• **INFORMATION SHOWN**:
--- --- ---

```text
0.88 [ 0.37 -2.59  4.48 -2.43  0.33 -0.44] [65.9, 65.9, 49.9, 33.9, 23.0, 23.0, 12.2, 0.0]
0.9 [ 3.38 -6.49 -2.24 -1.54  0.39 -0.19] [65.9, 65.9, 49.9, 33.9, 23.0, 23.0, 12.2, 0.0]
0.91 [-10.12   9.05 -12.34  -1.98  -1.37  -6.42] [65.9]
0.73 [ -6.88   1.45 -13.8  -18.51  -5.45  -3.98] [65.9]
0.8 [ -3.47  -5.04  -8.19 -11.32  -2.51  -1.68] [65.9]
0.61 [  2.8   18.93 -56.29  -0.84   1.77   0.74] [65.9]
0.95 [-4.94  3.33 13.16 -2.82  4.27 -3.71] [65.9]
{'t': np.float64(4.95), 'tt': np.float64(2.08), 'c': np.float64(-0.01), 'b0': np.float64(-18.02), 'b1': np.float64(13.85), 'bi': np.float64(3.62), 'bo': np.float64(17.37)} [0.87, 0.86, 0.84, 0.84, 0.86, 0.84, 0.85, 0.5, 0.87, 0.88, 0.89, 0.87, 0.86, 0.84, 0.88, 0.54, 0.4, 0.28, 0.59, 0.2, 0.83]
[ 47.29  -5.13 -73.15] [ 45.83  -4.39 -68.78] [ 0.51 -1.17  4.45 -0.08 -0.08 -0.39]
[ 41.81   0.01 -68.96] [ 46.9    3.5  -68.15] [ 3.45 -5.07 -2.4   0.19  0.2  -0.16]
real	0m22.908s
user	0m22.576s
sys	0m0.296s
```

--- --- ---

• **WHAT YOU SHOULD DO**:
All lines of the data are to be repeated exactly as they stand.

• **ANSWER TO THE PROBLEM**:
```text
0.88 [ 0.37 -2.59  4.48 -2.43  0.33 -0.44] [65.9, 65.9, 49.9, 33.9, 23.0, 23.0, 12.2, 0.0]
0.9 [ 3.38 -6.49 -2.24 -1.54  0.39 -0.19] [65.9, 65.9, 49.9, 33.9, 23.0, 23.0, 12.2, 0.0]
0.91 [-10.12   9.05 -12.34  -1.98  -1.37  -6.42] [65.9]
0.73 [ -6.88   1.45 -13.8  -18.51  -5.45  -3.98] [65.9]
0.8 [ -3.47  -5.04  -8.19 -11.32  -2.51  -1.68] [65.9]
0.61 [  2.8   18.93 -56.29  -0.84   1.77   0.74] [65.9]
0.95 [-4.94  3.33 13.16 -2.82  4.27 -3.71] [65.9]
{'t': np.float64(4.95), 'tt': np.float64(2.08), 'c': np.float64(-0.01), 'b0': np.float64(-18.02), 'b1': np.float64(13.85), 'bi': np.float64(3.62), 'bo': np.float64(17.37)} [0.87, 0.86, 0.84, 0.84, 0.86, 0.84, 0.85, 0.5, 0.87, 0.88, 0.89, 0.87, 0.86, 0.84, 0.88, 0.54, 0.4, 0.28, 0.59, 0.2, 0.83]
[ 47.29  -5.13 -73.15] [ 45.83  -4.39 -68.78] [ 0.51 -1.17  4.45 -0.08 -0.08 -0.39]
[ 41.81   0.01 -68.96] [ 46.9    3.5  -68.15] [ 3.45 -5.07 -2.4   0.19  0.2  -0.16]
real	0m22.908s
user	0m22.576s
sys	0m0.296s
```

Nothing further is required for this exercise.